Tomorrow's Nightmare: Drone Swarms in Space
In the silent stillness above the atmosphere, pieces space debris gracefully orbit the planet by the hundreds of thousands, creating a ring of metallic junk amid the otherwise vast emptiness. Suddenly, from behind pieces of discarded rocket parts or broken satellites, dozens of autonomous drones emerge simultaneously into view and do a coordinated about face.
Using tiny boosters and autonomous navigation, they wind their way through the junk, faster and faster, towards a military satellite. The impact makes no noise, but is spectacular as the satellite is torn apart by the speeding drones. Other satellites are taken out simultaneously. Suddenly, the U.S. military has lost the ultimate high ground.
The nightmare scenario, recently imagined in part on an Army blog, is the result of combining two emergent predictions: that terrifying drone swarms won't only be Earth-bound and that a conflict in the heavens is coming, sooner than you'd think.
"There is a distinct advantage for drones operating in space: the ability to hide in plain sight among the scattered debris in orbit," says the blog post, written by an intern at the U.S. Army Training and Doctrine Command (TRADOC)'s Mad Scientist Initiative. "Drones can be sent into space on a private or government launch hidden within a larger, benign payload. Once in space, these drones could be released into orbit, where they would blend in with the hundreds of thousands of other small pieces of material. When activated, they would lock onto a target or targets, and swarms would converge autonomously and communicate to avoid obstacles."
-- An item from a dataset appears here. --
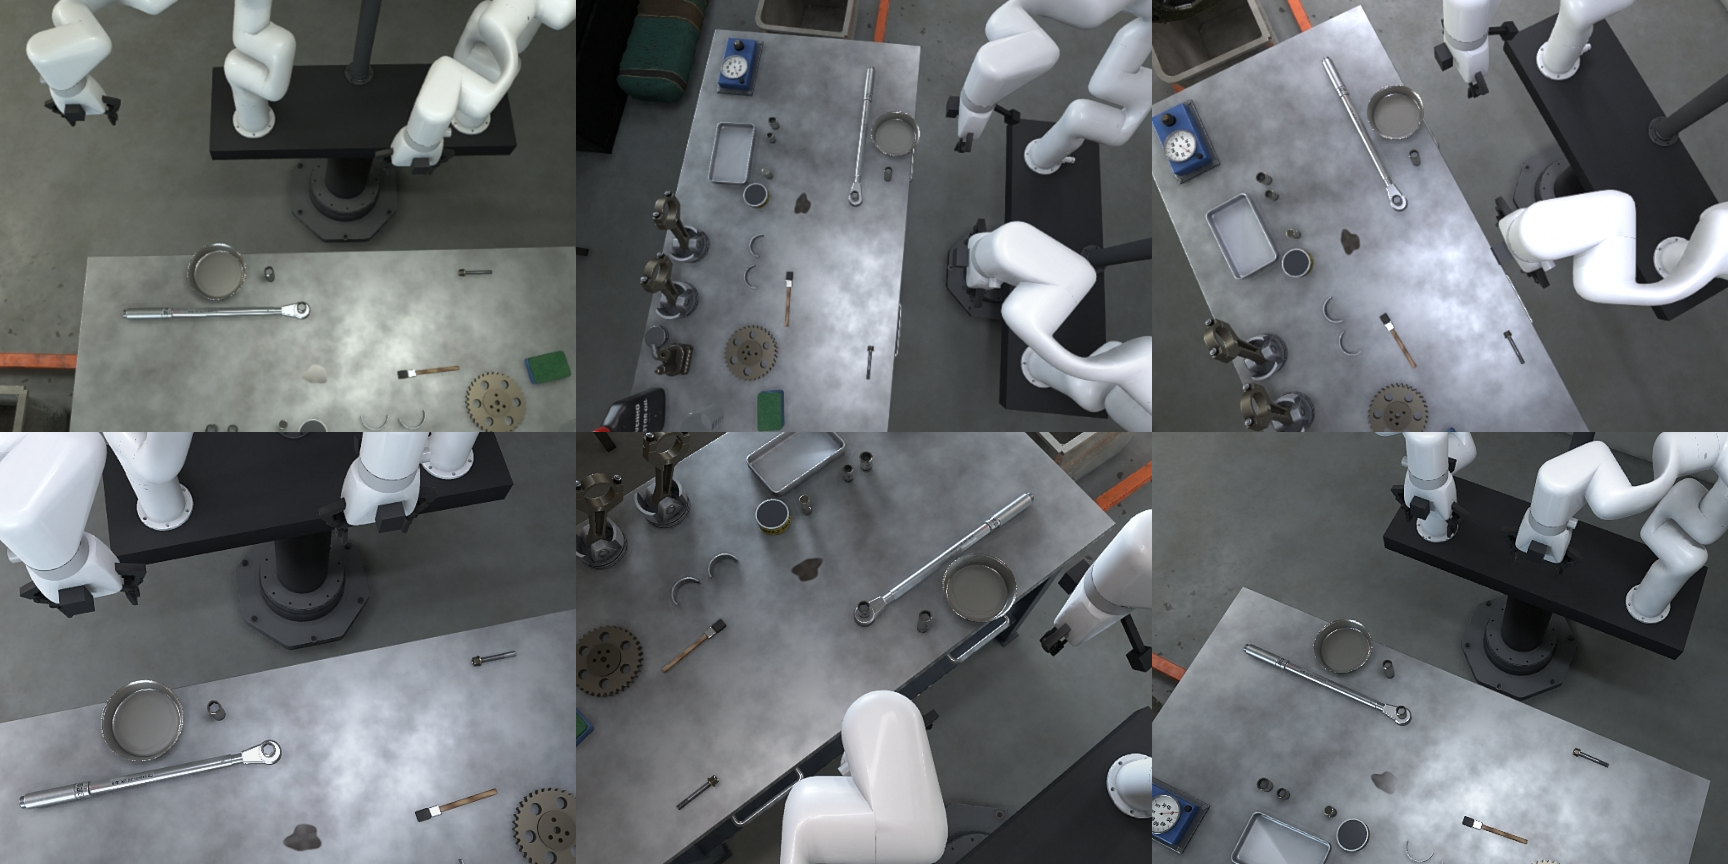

Drone swarms are already a thing, though they haven't been used prevalently in the battlefield as far as publicly known. Last year the former number two man at the Defense Intelligence Agency said he was concerned the Chinese military may deploy swarms of thousands of autonomous drones to take on American warships.
"The U.S. is completely dependent on large and major weapons systems, whereas the Chinese are pursuing some major weapons systems development, but are really focusing on mass platforms -- the term of art is 'swarms,'" Doug Wise, who was DIA deputy director until last year, told The Cipher Brief. "Should a U.S. warship all of sudden get swarmed by hundreds if not a thousand small unarmed drones, it could have disruptive and distracting effects -- impacting electronics and target acquisition for U.S. weapons systems by blinding them. There an infinite number of roles swarms of nonlethal drones could play."
It would not be a big leap to apply the same tactic in space, considering how valuable satellites are to the American military. Earlier this year I spoke with a former longtime Air Force official, who was involved in President Ronald Reagan's infamous "Star Wars" program, about why America's adversaries would target satellites.
"Satellites do a lot of things for the military. If someone were to interfere with them, it’d be serious," retired Air Force Maj. Gen. Robert Latiff said then, noting that GPS, some long-distance communications and especially early-warning systems for missile strikes are satellite-dependent. "Space is just another area of operations, just like an enemy will try to attack our supply lines... they’re going to attack our eyes and ears."
It's an eventuality that the military should start preparing for, the Army blog post says, by hardening satellites and developing alternatives to space-based systems like GPS.
"For now, the only war in space is the one conducted electronically, but kinetic operations in outer space are a realistic probability in the deep future," it says.